La Guardia Civil me ha llamado hace un rato para preguntarme si María Rosario
Fernández era familiar mía. Han confirmado el domicilio y todo eso, y luego me
han dicho que acababa de tener un accidente de tráfico en el kilómetro 11 de la
antigua carretera de Galapagar. Les he dicho que era imposible, que mi mujer se
había ido ayer por la tarde a Navalmoral de la Mata, a ver a su madre… El guardia
me ha dicho que de momento no podía decirme nada más. He llamado a Nicanor
para que vaya para allá, a hablar con ellos.
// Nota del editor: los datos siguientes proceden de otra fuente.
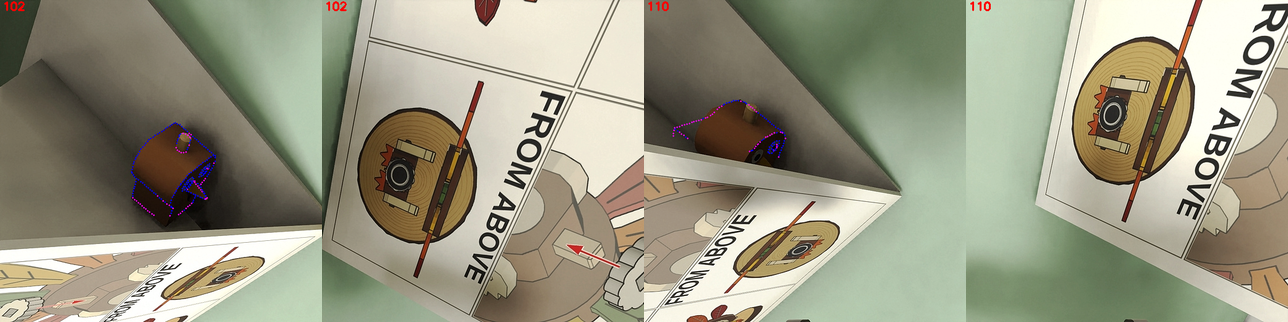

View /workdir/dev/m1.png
Me ha dicho que podía pasar antes a
recogerme, pero yo prefiero ir contigo, por si es ella de verdad, para cuando la
lleven al hospital, enterarme bien de qué tiene, y todo eso… No sé, estoy muy
nervioso.
No sé qué pensar, ni qué hacer, ni… ¡joder¡Juan relajó la presión de las uñas y se
miró un momento las palmas de las manos, surcadas por ocho muescas
blanquecinas, mientras echaba de menos otras uñas más largas que clavarse en
el cerebro.
Luego sacudió la cabeza y se obligó a pensar, invocando mecánicamente la
disciplina que había acumulado en muchos años de urgencias.
—¿Cómo está esto, Pilar?
—Tranquilo –la enfermera, que había escuchado en silencio el monólogo de
Damián, miró el reloj–.
Yo creo que ya habrá pasado lo peor, son casi las seis y media…
Si quiere, puedo hablar con el doctor Villamil.
—No, gracias. Ya voy yo –entonces sujetó los brazos de su hermano con las dos
manos y le habló despacio, para estar seguro de que entendía todas sus
instrucciones–.
¿Has traído el coche?
—No.
—Mejor. Iremos en el mío, yo conduciré. Baja a la cafetería, pide dos cafés solos
dobles, tómate uno y espérame. Si crees que te va a sentar bien, pide también
una copa y bébetela, pero deprisa. Me queda una hora y media de guardia.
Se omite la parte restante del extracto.